The significant differences in ATR prevalence among 13- and 14-year-old soccer players reinforce the hypothesis that prolonged exposure to asymmetric movements in soccer contributes to postural deviations. The findings indicate that thoracic ATR is more prevalent in nonathletes, whereas lumbar ATR is more pronounced in soccer players. This suggests that soccer training predominantly influences lumbar rotation, likely via the frequent kicking and pivoting movements required in the sport. Theodorou et al. (2024) found similar results, demonstrating that leg dominance plays a crucial role in truncal rotation asymmetries [7]. The observed secondary ATR trends, particularly the increased prevalence of thoracic rotation in soccer players, support the notion that compensatory mechanisms develop as players adapt to sport-specific demands. This aligns with research by Sannicandro et al., which showed that soccer training, particularly small-sided games, significantly increased lower limb asymmetry, likely leading to trunk compensations [43]. Furthermore, it was suggested that targeted corrective exercise interventions can mitigate these asymmetries, emphasizing the potential benefits of early detection and intervention [2].
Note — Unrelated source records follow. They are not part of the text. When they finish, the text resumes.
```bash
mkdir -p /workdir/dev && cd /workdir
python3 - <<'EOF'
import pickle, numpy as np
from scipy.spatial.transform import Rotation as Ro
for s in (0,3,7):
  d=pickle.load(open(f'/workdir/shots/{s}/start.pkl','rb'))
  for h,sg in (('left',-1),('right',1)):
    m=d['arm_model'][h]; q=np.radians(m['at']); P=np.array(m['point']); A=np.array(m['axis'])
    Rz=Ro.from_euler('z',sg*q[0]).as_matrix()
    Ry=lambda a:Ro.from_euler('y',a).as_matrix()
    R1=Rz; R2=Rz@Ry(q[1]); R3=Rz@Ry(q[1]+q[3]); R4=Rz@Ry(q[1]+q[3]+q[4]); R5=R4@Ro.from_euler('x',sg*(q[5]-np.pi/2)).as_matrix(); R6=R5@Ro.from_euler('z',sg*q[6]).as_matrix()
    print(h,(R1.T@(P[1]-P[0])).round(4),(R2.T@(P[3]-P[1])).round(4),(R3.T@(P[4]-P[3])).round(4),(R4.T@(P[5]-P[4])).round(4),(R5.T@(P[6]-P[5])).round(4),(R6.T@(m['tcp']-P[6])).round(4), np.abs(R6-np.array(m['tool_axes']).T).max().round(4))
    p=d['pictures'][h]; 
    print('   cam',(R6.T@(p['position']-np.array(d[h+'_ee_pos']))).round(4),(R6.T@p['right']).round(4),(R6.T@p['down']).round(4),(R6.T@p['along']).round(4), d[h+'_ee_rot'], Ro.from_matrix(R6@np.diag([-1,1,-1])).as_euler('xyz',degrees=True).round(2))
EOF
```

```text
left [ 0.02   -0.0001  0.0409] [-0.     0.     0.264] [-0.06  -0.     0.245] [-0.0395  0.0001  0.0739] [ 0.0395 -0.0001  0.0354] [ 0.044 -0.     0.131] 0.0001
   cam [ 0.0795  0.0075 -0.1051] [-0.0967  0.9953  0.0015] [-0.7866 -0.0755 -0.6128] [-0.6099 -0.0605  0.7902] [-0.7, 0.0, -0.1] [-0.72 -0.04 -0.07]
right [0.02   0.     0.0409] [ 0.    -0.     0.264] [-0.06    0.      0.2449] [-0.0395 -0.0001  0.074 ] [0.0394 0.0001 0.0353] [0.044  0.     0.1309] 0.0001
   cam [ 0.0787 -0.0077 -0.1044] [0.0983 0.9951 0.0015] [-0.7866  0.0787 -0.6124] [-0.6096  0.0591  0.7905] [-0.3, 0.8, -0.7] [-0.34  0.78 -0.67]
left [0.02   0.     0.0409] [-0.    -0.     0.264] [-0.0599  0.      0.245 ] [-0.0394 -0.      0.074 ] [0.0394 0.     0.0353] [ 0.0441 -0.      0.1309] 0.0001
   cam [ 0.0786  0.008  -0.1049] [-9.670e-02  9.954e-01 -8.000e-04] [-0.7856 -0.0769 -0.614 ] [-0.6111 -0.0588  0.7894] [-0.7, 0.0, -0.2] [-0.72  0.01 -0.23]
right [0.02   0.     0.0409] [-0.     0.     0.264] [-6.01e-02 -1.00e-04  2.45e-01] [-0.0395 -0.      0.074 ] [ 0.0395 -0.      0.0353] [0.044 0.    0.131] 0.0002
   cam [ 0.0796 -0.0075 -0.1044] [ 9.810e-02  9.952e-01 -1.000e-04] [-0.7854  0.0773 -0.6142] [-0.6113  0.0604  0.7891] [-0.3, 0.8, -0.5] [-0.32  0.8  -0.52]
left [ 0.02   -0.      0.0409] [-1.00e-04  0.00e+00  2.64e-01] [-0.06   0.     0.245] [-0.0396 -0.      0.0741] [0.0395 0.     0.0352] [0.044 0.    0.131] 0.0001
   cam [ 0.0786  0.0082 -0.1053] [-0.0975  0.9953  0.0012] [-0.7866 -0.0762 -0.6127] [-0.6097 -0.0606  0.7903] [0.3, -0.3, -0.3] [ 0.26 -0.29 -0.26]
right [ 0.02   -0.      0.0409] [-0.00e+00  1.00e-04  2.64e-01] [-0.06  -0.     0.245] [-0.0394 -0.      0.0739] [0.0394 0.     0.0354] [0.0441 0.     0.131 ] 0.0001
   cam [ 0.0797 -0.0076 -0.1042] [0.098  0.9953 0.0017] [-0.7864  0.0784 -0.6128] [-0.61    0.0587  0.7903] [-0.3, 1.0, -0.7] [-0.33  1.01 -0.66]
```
The current results suggest that long-term participation in soccer training contributes to spinal asymmetries, particularly in the lumbar region. Given that such asymmetries may increase the risk of musculoskeletal injuries and impair athletic performance, integrating preventive strategies into training programs is crucial. As previously demonstrated, strength and asymmetry performance are significantly influenced by competitive level [44] and age [7,8], indicating that higher-level players may be more susceptible to postural deviations [44]. Overall, this study reinforces the growing body of evidence suggesting that soccer training influences spinal asymmetry development, particularly in the lumbar region. Coaches and medical professionals should consider integrating targeted interventions to address these asymmetries early, reducing their potential long-term impact on players’ musculoskeletal health and performance.

5. Conclusions

The findings of this study suggest that adolescent soccer players, of the ages of 13 and 14 years particularly, exhibited a higher regional prevalence of spinal asymmetries (ATR-A and ATR-B) than nonathletes of the same age. These differences were most notable in the lumbar region, indicating a sport-specific pattern of asymmetrical spinal loading potentially attributable to the demands of daily soccer practice. While no significant differences were observed in younger age groups (11 and 12 years), the emergence of asymmetry in older athletes supports the hypothesis that cumulative exposure to asymmetric movement patterns contributes to postural adaptations over time. These findings underscore the importance of early postural screening and suggest that targeted intervention strategies may be warranted to mitigate the potential long-term impact of sport-specific asymmetries in youth soccer players. Future research should explore: (a) the longitudinal trends in spinal asymmetries, evaluating the effectiveness of corrective training programs in minimizing postural imbalances in adolescent soccer players; (b) the simultaneous evaluation of the effect of postural asymmetries and DL on muscular size and symmetry, muscular symmetrical strength, balance, flexibility, and injury rate; and (c) biomechanical analysis of movement patterns for providing deeper insights into the mechanisms driving asymmetry development in young athletes.